DNS is an old protocol which predates the massive use of encryption on the internet. It was designed at a time when the peers in the network were usually considered trusted or at least not malicious. There are actually alternatives which encrypt the names, like DNS over HTTPS, DNS over TLS or DNSCurve.

And could we solve the USA net neutrality problem with just encrypting the domain name?

Net neutrality is more about preferring one kind of traffic against other kinds and less about blocking illegal content (which is usually explicitly allowed even with net neutrality).
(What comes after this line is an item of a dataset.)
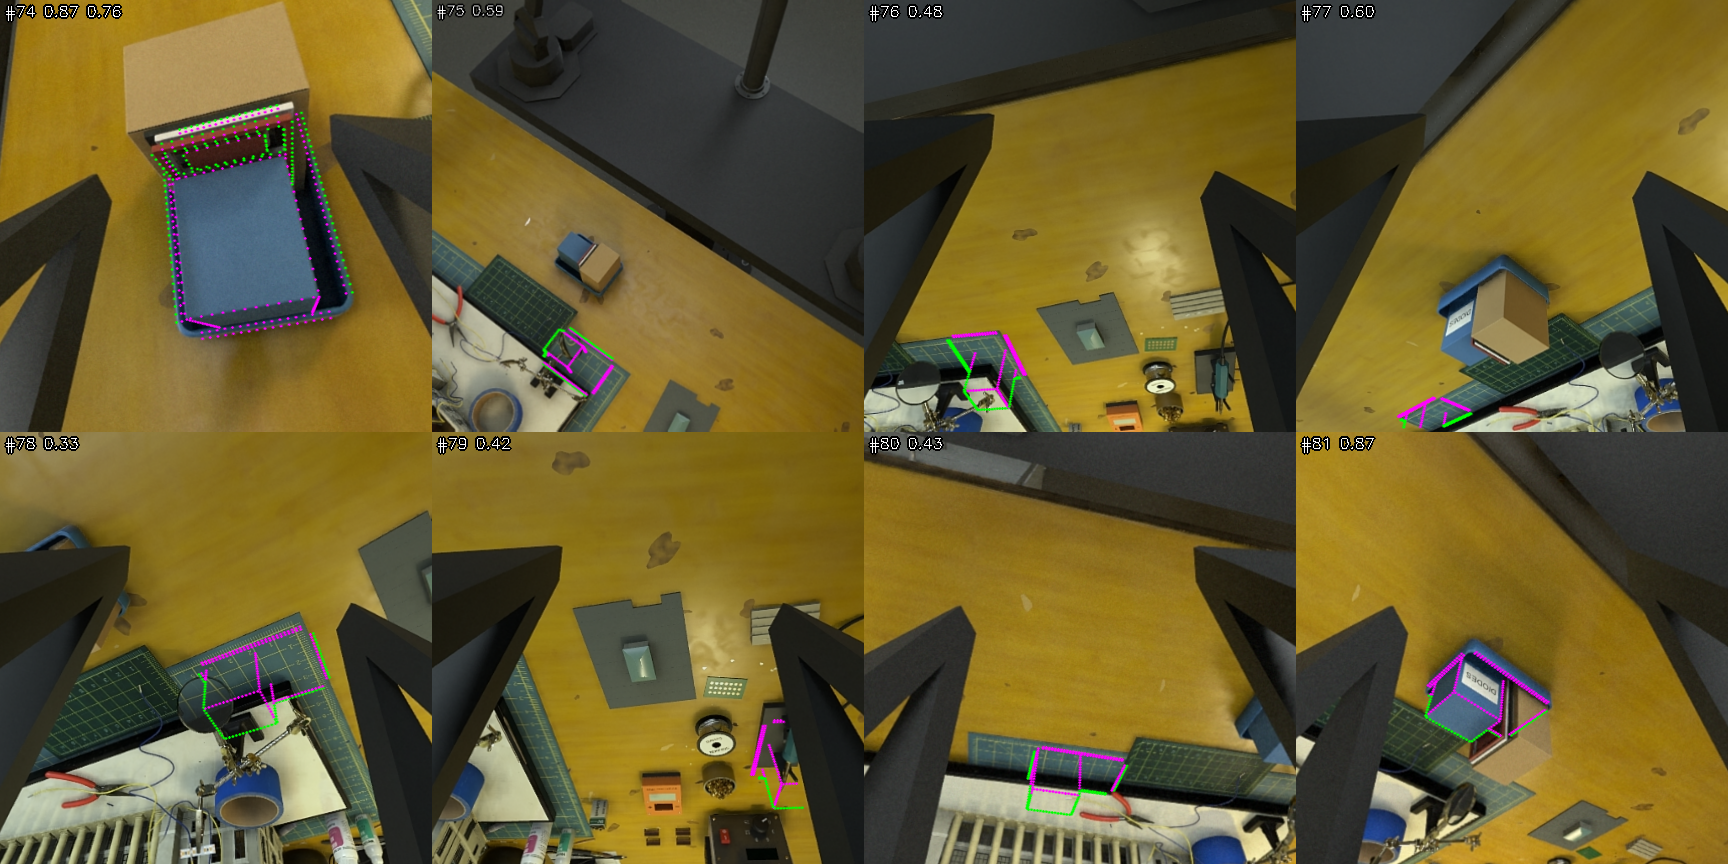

Even if you encrypt the domain name the source and target IP of the connection, the used ports and the traffic pattern are still visible to the ISP and can be used for categorization of traffic. Also, the ISP might let preferred customers mark their traffic in a specific way so that it gets priority. Thus, hiding DNS from the ISP will not help much with net neutrality. It might help with privacy though, i.e. making it harder for the ISP to use or sell behavior information about your internet usage.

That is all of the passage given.